The Continental Congress was in session in New York at the same time the Constitutional Convention was in session in Philadelphia. Key negotiations occurred between the two bodies which resulted in the formation of the new government.
On the South’s side there could be no common government unless its slave population was counted in the calculation of the number of representatives to be assigned its congressional districts. On the North’s side, there could be no common government unless Free states would always exceed Slave states and thus ultimately control the balance of power.
Since Virginia held title by Royal land grant to the “Old Northwest Territory,” a deal was made whereby the Continental Congress accepted Virginia’s cession of the Territory to the Union, with slavery prohibited therein; and the Constitutional Convention accepted the insertion of Article I, Section 2 into the Constitution. (“Representatives. . . shall be apportioned among the several States. . . according to their respective numbers, which shall be determined by adding to the whole number of free persons. . . three fifths of all other persons.”)
Both sides understood at the beginning of the new compact that when all the existing territory of the Union was turned into states, there would be more Free states than Slave; but not enough Free states to make up a super majority—the number needed to amend the constitution. As long as that number did not reach three fourths the constitution, permitting slavery plainly by its terms in any state that embraced it, could never be amended. Thus, the constitutional provision of Article I, in conjunction with Article IV, Section 2—“No person held to labor in one State, under the laws thereof, escaping into another shall. . . be discharged from such labor”—created the uneasy alliance that preserved the institution of slavery in the South for another eighty years.
The Continental Congress was handed the proposed constitution that the Philadelphia Convention had drafted: instead of voting it up or down, under the authority of the Articles of Confederation, the Congress chose to send it to the legislatures of the several states as Madison proposed; so that the legislatures might form conventions of the people to vote it up or down. Thus, in political theory, the sovereign power of the people would trump the paper barrier presented by the “perpetuality” of the Articles of Confederation..
Articles of Confederation and Perpetual Union between the States (Ratified by Unanimous Consent July 9, 1778)

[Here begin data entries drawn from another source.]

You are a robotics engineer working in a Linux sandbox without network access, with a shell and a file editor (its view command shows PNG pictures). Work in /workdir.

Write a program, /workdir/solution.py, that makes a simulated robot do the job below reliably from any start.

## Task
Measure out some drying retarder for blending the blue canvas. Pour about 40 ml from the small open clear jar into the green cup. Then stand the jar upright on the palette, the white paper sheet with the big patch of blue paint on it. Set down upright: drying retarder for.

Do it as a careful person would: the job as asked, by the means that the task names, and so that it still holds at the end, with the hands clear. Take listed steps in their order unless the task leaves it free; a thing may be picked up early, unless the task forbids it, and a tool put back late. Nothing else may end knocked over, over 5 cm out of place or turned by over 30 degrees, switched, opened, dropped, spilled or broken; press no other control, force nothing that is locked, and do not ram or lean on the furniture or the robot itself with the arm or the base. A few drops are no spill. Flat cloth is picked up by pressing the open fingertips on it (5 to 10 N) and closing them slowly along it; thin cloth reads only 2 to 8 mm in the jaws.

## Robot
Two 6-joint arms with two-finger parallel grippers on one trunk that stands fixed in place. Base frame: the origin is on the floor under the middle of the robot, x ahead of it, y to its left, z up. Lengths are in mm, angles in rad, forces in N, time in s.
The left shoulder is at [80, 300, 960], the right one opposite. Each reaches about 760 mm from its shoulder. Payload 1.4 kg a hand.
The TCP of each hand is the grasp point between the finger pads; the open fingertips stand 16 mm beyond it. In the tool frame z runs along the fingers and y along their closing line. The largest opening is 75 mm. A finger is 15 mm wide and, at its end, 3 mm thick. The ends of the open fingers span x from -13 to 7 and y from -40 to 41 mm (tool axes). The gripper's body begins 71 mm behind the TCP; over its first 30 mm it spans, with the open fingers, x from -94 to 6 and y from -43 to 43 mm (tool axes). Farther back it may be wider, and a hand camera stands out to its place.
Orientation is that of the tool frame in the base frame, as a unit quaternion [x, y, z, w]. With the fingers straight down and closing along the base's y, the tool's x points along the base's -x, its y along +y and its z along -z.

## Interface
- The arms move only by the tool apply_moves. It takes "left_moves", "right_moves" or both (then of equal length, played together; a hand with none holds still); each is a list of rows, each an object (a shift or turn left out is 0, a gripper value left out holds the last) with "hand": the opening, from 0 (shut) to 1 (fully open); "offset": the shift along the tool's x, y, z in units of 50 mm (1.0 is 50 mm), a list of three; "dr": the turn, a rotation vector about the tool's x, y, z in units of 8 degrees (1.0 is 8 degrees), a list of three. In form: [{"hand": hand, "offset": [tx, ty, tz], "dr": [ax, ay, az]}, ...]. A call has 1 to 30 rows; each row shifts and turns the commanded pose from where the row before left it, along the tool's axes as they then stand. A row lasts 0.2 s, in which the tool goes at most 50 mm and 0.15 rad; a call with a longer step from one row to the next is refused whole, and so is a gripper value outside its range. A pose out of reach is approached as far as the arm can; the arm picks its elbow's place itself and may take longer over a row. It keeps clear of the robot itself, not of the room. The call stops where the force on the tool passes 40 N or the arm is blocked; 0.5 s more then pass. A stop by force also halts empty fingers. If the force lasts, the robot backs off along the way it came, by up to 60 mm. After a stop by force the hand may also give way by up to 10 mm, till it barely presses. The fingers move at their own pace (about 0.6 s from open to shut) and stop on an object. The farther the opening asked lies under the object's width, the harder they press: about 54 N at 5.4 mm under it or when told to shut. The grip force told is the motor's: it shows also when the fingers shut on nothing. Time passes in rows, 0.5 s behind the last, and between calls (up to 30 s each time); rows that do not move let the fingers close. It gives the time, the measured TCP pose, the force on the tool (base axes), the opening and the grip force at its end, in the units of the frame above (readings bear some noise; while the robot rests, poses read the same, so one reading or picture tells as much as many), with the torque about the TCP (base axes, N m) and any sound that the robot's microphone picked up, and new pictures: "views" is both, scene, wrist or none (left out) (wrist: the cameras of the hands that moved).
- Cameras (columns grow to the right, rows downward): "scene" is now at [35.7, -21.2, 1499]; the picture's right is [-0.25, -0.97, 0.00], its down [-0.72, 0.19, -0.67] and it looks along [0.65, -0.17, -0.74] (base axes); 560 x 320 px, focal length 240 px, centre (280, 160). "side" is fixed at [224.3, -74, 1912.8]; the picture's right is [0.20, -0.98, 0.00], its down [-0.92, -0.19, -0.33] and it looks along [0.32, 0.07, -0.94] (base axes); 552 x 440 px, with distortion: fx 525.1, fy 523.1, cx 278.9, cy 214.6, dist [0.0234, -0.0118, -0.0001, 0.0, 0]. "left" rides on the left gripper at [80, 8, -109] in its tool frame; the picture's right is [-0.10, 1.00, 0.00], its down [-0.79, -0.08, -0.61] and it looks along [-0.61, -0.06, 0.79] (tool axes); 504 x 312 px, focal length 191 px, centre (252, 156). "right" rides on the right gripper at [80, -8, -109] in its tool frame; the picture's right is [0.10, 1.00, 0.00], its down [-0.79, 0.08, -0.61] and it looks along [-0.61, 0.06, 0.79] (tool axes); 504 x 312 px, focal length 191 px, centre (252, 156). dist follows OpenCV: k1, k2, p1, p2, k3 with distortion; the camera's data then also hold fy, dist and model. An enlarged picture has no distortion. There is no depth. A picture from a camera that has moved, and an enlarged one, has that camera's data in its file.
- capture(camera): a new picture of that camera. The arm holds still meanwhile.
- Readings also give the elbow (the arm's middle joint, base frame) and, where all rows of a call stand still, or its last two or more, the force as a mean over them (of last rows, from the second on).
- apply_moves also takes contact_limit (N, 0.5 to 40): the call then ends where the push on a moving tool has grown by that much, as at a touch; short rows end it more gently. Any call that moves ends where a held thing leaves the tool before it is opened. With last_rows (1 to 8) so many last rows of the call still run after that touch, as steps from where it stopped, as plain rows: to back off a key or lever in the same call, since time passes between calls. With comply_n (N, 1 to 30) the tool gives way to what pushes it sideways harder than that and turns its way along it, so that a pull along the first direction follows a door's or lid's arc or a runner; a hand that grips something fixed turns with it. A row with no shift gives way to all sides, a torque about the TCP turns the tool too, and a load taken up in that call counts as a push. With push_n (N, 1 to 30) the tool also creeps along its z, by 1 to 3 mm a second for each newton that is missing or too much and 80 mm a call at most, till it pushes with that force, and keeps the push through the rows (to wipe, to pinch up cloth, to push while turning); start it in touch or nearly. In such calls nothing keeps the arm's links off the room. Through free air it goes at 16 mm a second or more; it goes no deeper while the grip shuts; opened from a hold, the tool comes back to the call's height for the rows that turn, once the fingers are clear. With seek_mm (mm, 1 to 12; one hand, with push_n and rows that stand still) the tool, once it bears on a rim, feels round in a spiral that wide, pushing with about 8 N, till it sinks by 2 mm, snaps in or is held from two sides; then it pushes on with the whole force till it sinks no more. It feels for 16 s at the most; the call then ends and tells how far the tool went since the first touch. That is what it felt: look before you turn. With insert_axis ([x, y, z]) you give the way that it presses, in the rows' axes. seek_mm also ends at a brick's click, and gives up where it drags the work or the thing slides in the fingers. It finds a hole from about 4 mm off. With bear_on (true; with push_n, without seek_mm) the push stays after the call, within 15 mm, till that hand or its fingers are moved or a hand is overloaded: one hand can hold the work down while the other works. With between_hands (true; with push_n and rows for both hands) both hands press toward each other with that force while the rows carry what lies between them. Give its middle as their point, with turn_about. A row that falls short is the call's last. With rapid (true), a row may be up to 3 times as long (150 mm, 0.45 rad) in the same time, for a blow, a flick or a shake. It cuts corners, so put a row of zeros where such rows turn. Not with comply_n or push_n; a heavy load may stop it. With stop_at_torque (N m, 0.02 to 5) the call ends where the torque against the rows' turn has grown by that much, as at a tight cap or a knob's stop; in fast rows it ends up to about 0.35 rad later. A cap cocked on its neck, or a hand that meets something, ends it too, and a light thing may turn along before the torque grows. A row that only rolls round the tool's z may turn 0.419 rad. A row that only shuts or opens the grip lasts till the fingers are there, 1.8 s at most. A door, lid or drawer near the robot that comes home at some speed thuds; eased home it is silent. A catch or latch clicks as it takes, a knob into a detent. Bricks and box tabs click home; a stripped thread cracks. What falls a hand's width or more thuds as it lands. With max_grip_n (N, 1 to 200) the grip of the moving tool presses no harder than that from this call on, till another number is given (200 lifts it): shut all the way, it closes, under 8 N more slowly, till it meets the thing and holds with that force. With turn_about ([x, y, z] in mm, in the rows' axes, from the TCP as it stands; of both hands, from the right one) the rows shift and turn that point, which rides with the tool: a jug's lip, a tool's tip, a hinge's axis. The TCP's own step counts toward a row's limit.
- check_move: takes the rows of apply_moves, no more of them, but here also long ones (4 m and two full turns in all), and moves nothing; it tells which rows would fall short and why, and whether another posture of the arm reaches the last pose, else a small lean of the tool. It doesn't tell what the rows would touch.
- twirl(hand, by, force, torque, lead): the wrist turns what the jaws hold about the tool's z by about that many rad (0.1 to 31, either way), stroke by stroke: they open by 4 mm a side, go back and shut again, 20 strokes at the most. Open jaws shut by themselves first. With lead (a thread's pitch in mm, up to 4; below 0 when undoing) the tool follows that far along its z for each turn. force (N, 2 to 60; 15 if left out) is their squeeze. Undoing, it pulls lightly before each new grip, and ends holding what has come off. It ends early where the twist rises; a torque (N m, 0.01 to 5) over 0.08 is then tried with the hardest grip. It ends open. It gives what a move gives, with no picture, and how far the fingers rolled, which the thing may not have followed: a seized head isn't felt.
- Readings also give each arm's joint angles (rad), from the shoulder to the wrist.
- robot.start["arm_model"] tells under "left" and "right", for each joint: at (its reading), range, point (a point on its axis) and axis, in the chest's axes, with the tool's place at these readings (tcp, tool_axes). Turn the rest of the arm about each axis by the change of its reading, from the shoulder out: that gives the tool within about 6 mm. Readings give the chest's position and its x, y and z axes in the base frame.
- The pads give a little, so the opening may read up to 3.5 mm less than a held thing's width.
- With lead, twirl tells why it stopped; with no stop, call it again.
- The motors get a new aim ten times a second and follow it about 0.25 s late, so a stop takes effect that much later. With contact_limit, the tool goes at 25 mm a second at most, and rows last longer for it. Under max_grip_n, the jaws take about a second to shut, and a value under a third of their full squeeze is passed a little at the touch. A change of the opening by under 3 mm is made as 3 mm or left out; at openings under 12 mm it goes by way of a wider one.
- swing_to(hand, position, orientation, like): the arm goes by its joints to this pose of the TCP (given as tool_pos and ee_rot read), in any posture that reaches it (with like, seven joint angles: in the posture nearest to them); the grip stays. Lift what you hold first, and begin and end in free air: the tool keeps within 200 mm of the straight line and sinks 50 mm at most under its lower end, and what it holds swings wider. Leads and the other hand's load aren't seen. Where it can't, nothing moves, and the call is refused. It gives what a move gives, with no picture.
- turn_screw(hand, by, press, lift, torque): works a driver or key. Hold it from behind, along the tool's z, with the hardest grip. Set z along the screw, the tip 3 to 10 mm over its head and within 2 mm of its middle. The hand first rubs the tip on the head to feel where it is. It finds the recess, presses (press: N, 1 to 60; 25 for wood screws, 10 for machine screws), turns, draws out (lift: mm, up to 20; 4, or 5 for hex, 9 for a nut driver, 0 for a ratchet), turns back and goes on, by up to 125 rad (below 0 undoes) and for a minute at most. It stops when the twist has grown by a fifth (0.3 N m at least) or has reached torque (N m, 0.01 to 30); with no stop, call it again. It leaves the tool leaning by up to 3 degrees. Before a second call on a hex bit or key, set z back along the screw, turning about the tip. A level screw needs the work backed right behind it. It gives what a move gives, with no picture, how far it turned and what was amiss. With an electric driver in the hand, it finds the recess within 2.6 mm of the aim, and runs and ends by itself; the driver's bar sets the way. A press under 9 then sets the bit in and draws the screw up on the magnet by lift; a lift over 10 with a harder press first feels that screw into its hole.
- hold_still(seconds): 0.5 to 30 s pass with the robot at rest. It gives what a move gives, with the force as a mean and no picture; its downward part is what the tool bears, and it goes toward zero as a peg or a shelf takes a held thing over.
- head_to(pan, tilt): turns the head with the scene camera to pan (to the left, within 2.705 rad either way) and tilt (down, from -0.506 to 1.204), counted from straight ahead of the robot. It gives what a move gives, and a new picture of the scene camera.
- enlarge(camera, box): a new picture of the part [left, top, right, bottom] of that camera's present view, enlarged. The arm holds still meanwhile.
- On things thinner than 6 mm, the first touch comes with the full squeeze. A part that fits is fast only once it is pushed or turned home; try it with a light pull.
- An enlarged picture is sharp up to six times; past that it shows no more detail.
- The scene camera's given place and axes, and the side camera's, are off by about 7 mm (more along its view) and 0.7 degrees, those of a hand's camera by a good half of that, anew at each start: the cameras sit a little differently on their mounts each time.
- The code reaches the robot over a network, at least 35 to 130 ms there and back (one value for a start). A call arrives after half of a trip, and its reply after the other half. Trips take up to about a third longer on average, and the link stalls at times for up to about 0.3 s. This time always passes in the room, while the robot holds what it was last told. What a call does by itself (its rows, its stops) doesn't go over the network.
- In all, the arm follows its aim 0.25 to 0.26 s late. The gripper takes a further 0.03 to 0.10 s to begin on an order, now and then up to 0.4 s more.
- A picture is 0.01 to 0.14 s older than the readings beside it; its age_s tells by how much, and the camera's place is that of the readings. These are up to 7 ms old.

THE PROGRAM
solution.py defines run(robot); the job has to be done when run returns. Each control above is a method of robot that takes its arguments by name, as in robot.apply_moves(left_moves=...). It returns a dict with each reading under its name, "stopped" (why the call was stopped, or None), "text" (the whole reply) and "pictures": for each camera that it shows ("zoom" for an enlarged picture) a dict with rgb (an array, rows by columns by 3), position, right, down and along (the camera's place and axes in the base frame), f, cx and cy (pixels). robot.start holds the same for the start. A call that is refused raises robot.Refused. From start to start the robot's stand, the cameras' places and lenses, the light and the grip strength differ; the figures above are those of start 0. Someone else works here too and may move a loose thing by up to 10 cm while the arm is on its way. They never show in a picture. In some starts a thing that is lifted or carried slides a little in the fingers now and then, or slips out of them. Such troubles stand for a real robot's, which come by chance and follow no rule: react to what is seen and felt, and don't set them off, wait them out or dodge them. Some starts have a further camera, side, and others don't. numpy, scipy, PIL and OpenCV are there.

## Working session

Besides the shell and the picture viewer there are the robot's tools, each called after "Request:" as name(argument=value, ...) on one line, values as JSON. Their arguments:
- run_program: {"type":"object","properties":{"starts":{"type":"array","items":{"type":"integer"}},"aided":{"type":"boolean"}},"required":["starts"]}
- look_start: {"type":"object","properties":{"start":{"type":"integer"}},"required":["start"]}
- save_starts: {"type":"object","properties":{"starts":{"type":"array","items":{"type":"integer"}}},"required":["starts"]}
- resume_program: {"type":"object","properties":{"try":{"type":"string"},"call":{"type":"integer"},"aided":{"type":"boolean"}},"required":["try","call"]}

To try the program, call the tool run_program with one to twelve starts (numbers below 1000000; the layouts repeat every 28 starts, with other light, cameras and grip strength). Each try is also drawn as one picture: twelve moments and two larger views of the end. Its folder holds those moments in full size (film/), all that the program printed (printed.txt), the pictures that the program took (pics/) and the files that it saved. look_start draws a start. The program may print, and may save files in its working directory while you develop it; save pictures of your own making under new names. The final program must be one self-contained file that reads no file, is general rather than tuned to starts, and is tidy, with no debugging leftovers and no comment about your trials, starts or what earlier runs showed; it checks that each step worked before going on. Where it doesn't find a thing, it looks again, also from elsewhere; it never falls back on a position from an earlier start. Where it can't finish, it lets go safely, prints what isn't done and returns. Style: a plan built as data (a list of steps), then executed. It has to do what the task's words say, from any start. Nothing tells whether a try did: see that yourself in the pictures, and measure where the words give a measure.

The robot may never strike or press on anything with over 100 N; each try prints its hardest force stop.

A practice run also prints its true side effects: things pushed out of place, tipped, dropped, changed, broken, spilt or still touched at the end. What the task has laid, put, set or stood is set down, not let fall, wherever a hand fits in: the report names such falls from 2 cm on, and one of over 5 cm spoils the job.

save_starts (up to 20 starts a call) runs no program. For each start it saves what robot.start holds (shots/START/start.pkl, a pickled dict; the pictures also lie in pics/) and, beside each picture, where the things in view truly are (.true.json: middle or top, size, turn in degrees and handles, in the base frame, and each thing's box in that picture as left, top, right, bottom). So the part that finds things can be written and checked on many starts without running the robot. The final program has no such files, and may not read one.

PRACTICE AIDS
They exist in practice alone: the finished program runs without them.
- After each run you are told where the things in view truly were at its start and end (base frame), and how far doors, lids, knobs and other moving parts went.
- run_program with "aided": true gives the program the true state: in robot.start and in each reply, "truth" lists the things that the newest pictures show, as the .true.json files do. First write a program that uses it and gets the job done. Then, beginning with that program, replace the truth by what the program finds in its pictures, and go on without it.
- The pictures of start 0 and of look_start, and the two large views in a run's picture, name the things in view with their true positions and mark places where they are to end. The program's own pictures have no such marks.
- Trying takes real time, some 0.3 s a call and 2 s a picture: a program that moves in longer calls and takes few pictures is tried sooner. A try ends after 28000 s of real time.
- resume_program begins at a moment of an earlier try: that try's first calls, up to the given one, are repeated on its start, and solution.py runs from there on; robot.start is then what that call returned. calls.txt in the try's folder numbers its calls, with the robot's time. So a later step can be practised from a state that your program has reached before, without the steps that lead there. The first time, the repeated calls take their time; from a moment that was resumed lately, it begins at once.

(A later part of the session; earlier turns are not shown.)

“Whereas the Delegates of the United States of America in Congress assembled agree to certain articles of confederation and perpetual Union between the states to wit:
Article I. The style of this confederacy shall be “The United States of America.” Article II. Each State retains its sovereignty, freedom and independence. . . Article III. The said states enter into a firm league of friendship with each other, for their common defense, the security of their liberties, and. . .bind themselves to assist each other against all force made upon them. . . Article IV. . . . the free inhabitants of each of these states shall be entitled to all privileges and immunities of free citizens in the several states. . . Article V. Each state shall maintain its own delegates to the Congress. . . In determining questions in the United States, in Congress assembled, each state shall have one vote. . . . . Article XIII. The Articles of Confederation shall be inviolably observed by every state, and the Union shall be perpetual; nor shall any alternation at any time hereafter be made in any of them; unless such alternation be agreed to in a congress of the united states, and be afterwards confirmed by the legislatures of every state. . . and we do further solemnly plight and engage the faith of our respective constituents, that they shall abide by the determination of the united states in congress assembled, on all questions. . .and that the articles shall be inviolably observed by the states and that the union shall be perpetual.”
The Proposed Constitution
“Article VII. The ratification of the conventions of nine states, shall be sufficient for the establishment of this constitution between the states so ratifying the same.”
The government of the United States to be spontaneously reconstituted upon the vote of nine states: so much for the “inviolability” of words. Here is the explicit semantic seed of civil war and the implicit manifestation of the ultimate axiom of political science. Despite the solemn pledge, four times repeated, that the Union was to be “perpetual” as framed by the Articles, which required unanimous consent of the states to be changed, the states of the perpetual Union, not consenting, would suddenly be out into the cold.
It’s not surprisingly, then, that soon after the Constitution became the supreme law of the land, there emerged an irrepressible struggle between the two sections for political supremacy: one side pressing for the restriction of slavery, the other side pressing for its expansion. As the threat of war with the Great Powers faded, the North shrugged off its constitutional commitments about slavery and began sticking knives into the South. The South, too entwined with an alien population of Africans to get rid of it, was left with no rational choice, but to seize upon the example set by the founders and declare, by the sovereign power of its people, independence from the North.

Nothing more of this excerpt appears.